I could see that his eyes were wishing me to say yes, that we were okay.
“We’re fine, it will be fine in the end, thanks,” I replied. “I am so, so sorry for messing up your day. I felt so bad for you. I hope that I didn’t upset you too much? But, look, I know I completely fecked up your weekend.”
“Jaysus, Afric, don’t be mad,” he said. “I went home to the missus and told her what happened. I had her in floods of tears, and then of course she asked me what I said to you and I told her – Jaysus, she nearly killed me! ‘What did you go asking her that for?’ she growled at me.”
We smiled a half smile at each other.
“I’m so sorry for asking – for asking what happened to her,” he went on, “but sure you know men don’t have a clue what to say in those circumstances, not a clue, but you know that I meant well – Jaysus, you do know that, don’t you? God, life can be very cruel – I’m real sorry, missus, sorry for your trouble.”
I could see that I had messed
up yet another day in this stranger’s life.
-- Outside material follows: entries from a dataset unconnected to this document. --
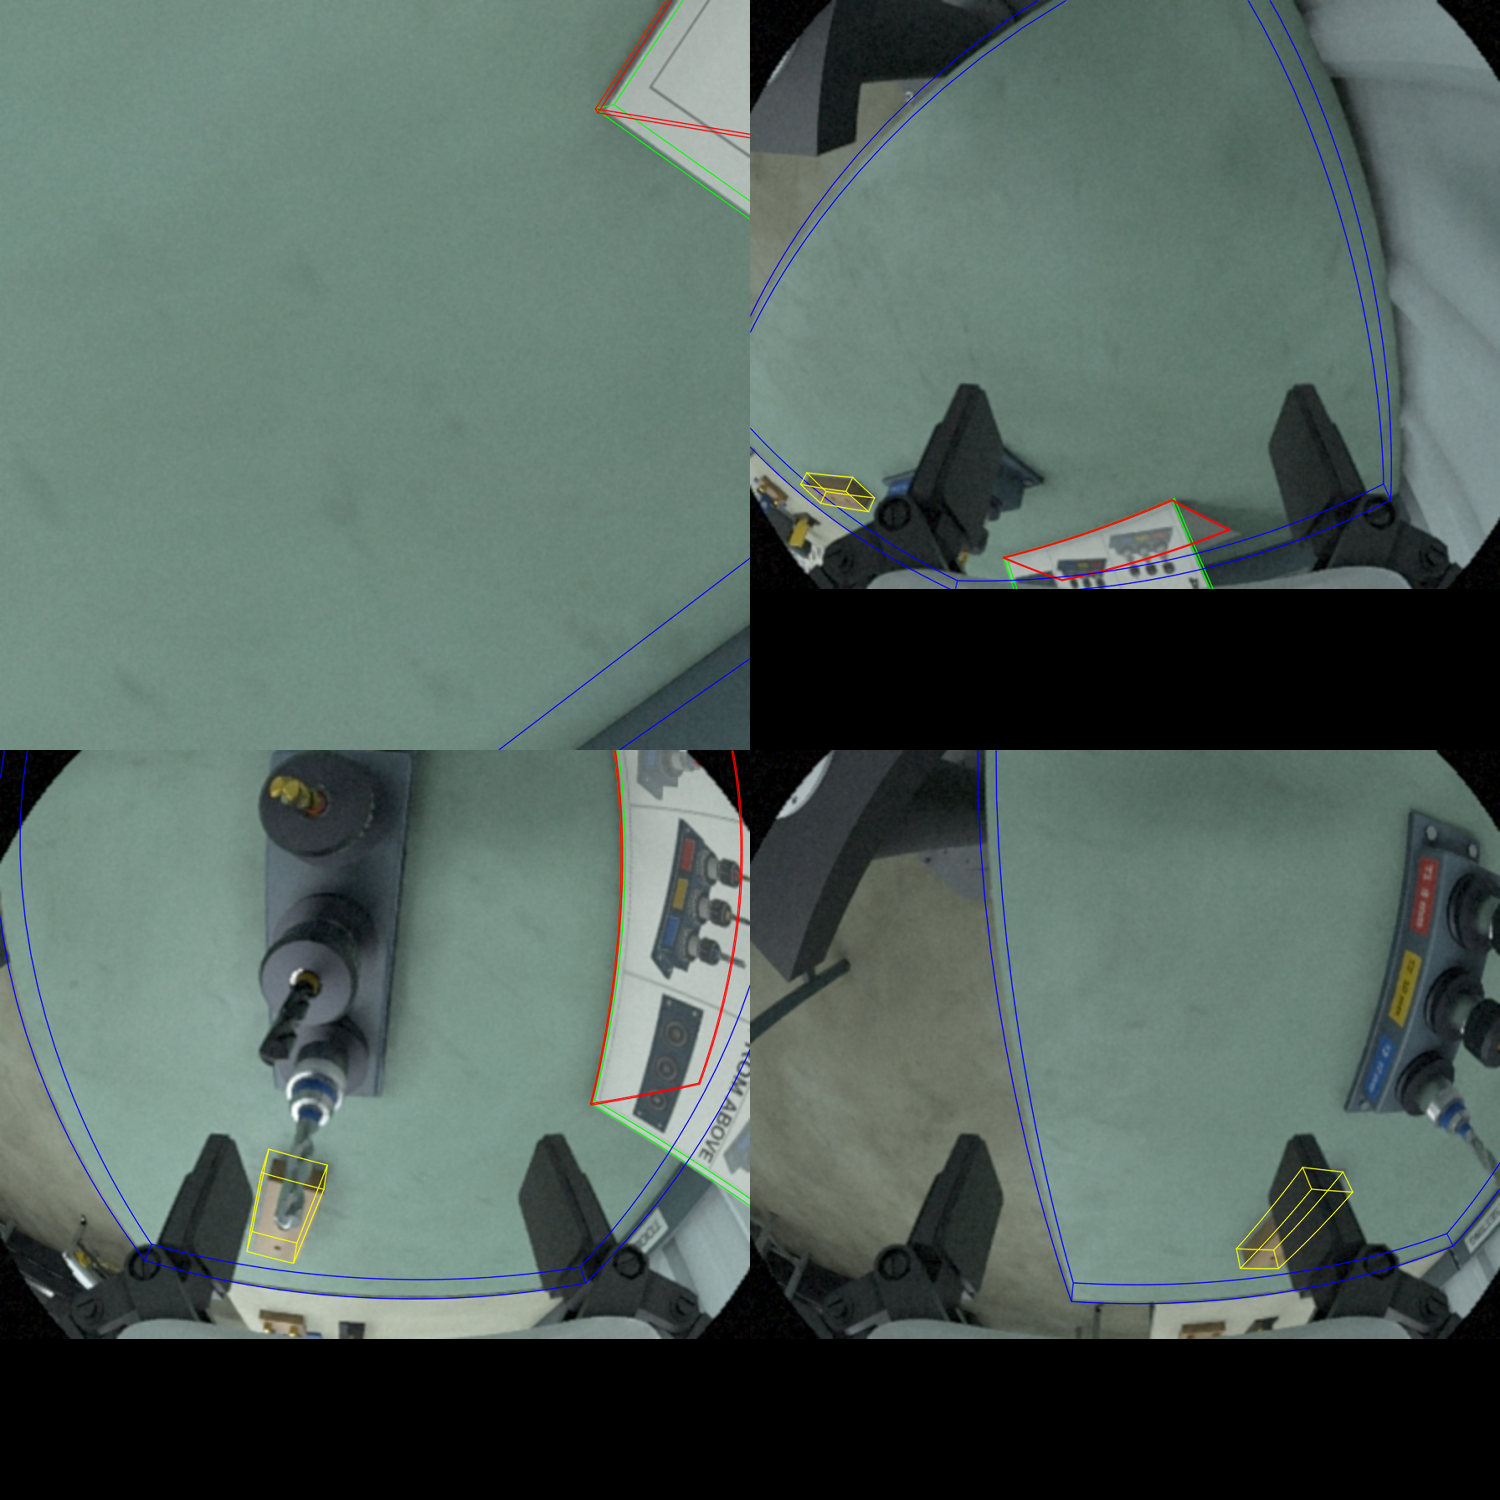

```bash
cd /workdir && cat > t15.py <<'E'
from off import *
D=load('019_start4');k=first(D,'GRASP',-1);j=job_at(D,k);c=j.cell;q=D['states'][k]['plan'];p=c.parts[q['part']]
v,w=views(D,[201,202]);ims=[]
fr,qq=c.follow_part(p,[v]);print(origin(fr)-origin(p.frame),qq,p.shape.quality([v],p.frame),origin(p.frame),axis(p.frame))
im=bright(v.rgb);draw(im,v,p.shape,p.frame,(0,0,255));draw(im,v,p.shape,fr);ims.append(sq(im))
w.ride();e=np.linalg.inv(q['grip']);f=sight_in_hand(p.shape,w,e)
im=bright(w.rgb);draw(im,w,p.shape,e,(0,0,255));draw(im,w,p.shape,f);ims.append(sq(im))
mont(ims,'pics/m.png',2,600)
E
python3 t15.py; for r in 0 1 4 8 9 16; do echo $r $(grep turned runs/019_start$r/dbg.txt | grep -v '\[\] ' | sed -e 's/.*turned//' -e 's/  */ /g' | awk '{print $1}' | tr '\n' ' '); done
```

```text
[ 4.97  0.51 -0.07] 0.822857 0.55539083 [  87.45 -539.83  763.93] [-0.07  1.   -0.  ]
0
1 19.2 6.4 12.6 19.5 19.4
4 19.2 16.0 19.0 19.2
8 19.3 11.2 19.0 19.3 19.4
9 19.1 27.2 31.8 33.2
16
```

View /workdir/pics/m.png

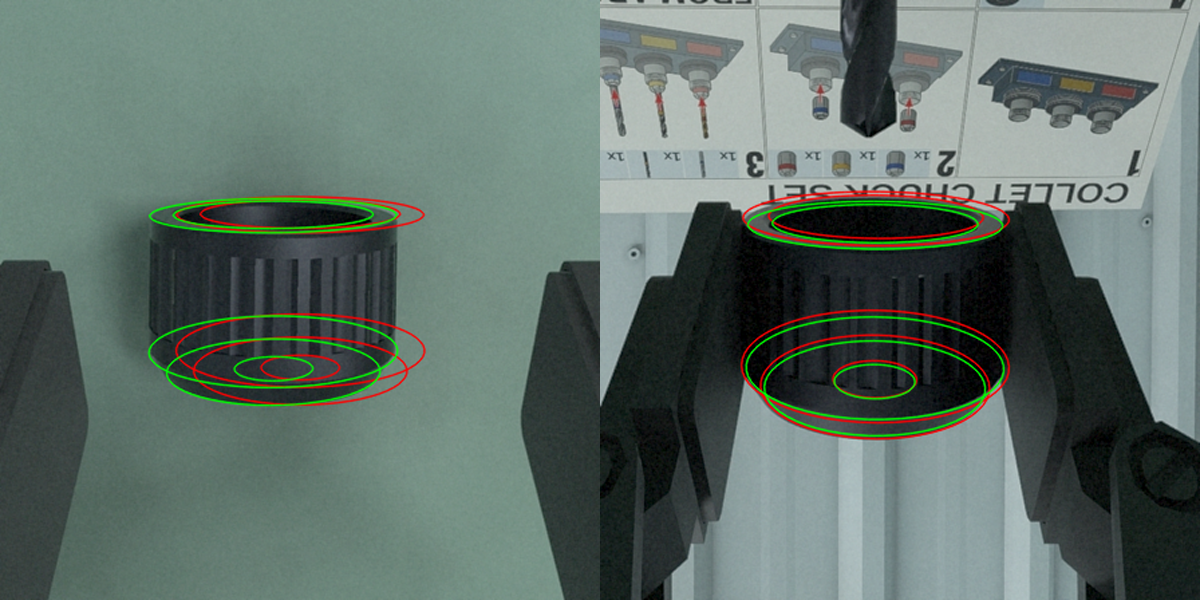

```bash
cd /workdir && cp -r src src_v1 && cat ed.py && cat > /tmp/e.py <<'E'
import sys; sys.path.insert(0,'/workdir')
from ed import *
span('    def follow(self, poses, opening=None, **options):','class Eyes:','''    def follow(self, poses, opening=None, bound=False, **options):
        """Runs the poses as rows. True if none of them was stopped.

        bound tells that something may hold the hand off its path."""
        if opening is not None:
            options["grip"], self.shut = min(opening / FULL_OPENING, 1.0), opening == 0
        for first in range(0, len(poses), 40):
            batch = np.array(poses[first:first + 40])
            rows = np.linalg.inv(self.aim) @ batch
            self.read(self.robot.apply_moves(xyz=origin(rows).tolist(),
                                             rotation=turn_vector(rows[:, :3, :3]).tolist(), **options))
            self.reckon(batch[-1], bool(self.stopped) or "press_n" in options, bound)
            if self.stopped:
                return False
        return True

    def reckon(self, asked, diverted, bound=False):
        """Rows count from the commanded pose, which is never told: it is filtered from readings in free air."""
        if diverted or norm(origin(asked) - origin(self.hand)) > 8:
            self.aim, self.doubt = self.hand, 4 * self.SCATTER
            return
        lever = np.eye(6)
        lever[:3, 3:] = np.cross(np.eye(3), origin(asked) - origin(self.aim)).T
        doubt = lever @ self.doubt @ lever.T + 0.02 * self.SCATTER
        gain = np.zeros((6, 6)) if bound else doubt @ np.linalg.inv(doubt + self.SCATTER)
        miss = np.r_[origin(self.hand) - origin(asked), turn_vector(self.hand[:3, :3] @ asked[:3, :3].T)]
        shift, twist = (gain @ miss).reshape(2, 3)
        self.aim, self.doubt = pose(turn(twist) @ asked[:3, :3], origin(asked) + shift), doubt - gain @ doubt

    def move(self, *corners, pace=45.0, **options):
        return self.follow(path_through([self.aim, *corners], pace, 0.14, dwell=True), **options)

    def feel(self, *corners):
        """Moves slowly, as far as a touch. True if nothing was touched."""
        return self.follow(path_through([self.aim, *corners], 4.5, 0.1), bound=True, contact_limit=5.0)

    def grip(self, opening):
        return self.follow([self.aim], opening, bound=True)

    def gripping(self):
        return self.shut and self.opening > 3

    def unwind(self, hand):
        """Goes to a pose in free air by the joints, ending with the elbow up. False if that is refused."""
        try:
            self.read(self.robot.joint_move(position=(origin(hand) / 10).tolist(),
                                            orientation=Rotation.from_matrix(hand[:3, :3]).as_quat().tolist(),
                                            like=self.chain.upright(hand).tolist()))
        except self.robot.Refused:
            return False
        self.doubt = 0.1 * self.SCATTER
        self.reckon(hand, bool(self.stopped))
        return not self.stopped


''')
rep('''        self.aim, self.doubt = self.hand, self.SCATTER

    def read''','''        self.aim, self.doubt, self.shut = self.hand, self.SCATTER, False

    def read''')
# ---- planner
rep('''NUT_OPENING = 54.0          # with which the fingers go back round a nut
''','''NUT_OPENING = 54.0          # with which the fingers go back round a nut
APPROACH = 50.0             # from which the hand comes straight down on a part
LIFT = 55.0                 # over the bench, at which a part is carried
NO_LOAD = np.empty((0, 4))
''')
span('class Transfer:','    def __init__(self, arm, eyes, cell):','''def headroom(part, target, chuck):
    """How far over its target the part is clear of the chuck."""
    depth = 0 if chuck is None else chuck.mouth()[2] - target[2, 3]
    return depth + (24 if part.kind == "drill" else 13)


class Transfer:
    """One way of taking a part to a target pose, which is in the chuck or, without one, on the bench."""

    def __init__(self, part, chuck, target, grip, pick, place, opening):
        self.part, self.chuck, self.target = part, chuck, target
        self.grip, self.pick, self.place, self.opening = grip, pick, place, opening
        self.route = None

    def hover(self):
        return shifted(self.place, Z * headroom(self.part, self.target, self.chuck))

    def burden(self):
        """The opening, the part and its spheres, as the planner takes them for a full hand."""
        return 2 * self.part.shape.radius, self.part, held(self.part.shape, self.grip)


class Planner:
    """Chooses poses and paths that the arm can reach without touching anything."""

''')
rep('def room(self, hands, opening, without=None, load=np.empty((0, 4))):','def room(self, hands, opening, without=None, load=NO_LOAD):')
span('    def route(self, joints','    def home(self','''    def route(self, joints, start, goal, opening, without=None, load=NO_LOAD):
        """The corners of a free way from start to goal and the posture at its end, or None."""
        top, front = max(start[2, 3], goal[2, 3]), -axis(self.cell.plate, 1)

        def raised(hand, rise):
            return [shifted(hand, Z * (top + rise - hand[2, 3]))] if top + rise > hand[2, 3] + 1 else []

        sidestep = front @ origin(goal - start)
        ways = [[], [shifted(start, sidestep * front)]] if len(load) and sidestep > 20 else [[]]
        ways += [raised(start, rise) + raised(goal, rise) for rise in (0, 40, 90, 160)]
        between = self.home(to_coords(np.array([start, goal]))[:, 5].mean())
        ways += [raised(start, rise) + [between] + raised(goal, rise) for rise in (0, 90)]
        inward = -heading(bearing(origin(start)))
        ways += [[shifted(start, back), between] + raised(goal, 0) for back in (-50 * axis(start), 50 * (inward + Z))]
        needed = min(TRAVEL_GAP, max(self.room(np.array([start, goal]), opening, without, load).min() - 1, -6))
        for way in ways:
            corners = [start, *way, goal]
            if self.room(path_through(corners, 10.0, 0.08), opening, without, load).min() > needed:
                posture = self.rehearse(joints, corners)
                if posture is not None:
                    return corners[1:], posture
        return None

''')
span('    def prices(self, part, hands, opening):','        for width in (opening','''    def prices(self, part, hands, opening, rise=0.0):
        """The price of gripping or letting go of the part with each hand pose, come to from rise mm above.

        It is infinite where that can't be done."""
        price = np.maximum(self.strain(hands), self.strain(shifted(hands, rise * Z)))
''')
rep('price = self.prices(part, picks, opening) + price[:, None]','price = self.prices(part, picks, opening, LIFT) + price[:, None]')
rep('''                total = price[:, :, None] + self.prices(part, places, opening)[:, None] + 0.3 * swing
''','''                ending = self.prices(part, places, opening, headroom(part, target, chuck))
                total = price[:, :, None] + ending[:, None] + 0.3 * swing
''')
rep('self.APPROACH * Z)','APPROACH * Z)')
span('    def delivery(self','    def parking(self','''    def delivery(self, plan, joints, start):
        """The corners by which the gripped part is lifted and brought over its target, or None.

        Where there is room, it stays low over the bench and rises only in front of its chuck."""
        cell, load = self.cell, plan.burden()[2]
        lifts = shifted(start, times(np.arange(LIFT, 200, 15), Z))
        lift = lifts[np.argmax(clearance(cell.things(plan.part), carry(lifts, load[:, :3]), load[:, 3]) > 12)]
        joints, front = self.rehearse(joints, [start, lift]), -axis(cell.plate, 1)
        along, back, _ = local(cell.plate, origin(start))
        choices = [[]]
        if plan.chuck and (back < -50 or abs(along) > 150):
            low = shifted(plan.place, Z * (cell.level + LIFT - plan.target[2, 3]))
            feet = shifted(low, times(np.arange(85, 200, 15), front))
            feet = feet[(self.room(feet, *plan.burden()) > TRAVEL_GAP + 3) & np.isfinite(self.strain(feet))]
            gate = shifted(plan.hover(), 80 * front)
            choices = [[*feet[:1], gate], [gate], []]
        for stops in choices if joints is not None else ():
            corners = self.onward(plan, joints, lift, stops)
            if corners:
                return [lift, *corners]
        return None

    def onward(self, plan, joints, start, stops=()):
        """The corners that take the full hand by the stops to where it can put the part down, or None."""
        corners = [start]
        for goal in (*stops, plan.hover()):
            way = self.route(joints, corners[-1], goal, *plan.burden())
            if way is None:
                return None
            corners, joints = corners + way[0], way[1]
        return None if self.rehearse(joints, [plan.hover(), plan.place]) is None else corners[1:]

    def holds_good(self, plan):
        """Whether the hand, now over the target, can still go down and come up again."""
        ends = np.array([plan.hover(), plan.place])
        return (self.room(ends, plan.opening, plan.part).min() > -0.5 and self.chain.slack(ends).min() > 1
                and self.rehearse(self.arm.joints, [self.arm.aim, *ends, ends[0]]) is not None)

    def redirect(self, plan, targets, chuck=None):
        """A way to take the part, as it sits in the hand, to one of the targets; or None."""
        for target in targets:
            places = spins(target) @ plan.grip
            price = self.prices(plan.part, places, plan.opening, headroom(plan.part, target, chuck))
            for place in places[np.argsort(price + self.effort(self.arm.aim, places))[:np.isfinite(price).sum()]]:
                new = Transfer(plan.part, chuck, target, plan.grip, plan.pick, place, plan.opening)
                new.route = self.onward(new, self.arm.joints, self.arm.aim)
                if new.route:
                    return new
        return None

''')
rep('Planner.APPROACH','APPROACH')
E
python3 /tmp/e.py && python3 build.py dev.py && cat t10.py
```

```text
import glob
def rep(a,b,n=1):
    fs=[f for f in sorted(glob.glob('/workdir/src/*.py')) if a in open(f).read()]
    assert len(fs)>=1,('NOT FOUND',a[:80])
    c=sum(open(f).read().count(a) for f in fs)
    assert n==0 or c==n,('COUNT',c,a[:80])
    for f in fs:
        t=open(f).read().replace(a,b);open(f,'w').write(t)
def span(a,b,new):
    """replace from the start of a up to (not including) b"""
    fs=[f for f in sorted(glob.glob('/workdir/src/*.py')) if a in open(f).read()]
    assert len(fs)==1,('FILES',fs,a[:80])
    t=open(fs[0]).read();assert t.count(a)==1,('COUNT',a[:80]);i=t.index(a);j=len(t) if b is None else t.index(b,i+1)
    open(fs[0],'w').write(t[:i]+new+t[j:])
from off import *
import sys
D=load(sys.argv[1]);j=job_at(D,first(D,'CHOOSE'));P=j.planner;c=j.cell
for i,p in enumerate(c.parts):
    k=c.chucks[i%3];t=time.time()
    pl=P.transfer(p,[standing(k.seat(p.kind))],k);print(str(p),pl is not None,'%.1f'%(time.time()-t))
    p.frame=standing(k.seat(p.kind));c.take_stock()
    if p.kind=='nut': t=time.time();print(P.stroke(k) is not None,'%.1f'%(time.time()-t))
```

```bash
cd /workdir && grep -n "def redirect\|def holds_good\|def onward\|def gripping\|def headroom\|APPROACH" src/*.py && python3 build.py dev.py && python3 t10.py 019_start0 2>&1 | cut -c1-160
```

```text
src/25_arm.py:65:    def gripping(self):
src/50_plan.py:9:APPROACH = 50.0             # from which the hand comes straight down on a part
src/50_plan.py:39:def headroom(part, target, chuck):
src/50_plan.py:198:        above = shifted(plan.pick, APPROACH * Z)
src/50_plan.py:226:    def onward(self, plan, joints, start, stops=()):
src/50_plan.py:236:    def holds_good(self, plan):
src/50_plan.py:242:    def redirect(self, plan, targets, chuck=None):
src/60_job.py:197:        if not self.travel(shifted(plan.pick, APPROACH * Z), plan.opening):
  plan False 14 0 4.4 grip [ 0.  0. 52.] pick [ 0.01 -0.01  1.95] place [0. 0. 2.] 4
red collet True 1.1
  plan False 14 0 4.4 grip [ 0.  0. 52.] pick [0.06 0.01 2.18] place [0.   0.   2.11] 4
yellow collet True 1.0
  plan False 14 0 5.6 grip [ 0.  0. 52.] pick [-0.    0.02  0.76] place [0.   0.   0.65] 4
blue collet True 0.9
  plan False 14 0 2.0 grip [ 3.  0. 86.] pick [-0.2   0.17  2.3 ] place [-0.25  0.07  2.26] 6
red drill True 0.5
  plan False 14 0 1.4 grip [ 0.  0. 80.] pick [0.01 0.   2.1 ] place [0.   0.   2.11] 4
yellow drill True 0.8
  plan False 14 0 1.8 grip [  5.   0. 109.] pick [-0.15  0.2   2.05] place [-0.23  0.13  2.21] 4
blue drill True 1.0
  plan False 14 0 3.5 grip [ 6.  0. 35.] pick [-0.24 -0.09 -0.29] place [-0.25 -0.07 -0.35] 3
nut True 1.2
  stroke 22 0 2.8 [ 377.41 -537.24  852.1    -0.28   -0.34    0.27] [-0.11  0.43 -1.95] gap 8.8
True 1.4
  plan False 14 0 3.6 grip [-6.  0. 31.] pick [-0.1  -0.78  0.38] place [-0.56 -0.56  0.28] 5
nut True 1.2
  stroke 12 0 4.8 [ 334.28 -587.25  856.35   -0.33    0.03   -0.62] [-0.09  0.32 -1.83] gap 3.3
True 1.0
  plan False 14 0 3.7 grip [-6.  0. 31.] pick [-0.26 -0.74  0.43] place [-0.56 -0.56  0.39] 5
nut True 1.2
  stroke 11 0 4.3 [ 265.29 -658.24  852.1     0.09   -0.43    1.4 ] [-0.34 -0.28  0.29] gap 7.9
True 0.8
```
“Yes, it can be unkind,” I said, “but I guess you have to take the bad with the good, don’t you?” What else could I say? I took my shades from the top of my head and placed them over my eyes to conceal them, and to block out the July sunshine too. “Please tell your missus that I’m fine, that we are all fine. Thank you, Michael, for being so kind.” I paused and carefully considered my words before going on. “Can I ask you something? Do you ever wonder what is inside all those boxes you deliver?”
He paused for a moment, as though searching for the answer I wanted to hear.
“Well, to be honest – not before that Friday – no, I never did, I never thought about it really. I suppose I just considered delivering boxes as ‘the job’ – it was just a job, like any other.” He took a breath as if to steady his voice. “Now, it’s different. I look at each box and wonder if what I’m delivering might change someone’s life – will what I deliver make them happy or sad, am I good or bad news? But that’s just for now – I’m sure that soon I’ll deliver boxes like before, not thinking about it.”
But I doubted this was the case. I was sure that the man with the chocolate-brown uniform would always wonder about the contents of every single delivery.
We parted company, with Michael still unable to locate Coliemore Close. Mind you, I hadn’t been of much assistance to him.
I took off jogging towards the West Pier. I looked over my shoulder and saw a grown man in a dark-brown uniform reach into the left-hand pocket of his trousers for a handkerchief. He quickly wiped his eyes and put his sunglasses on.
This was the second day in his life that a girl with a strange name had ruined.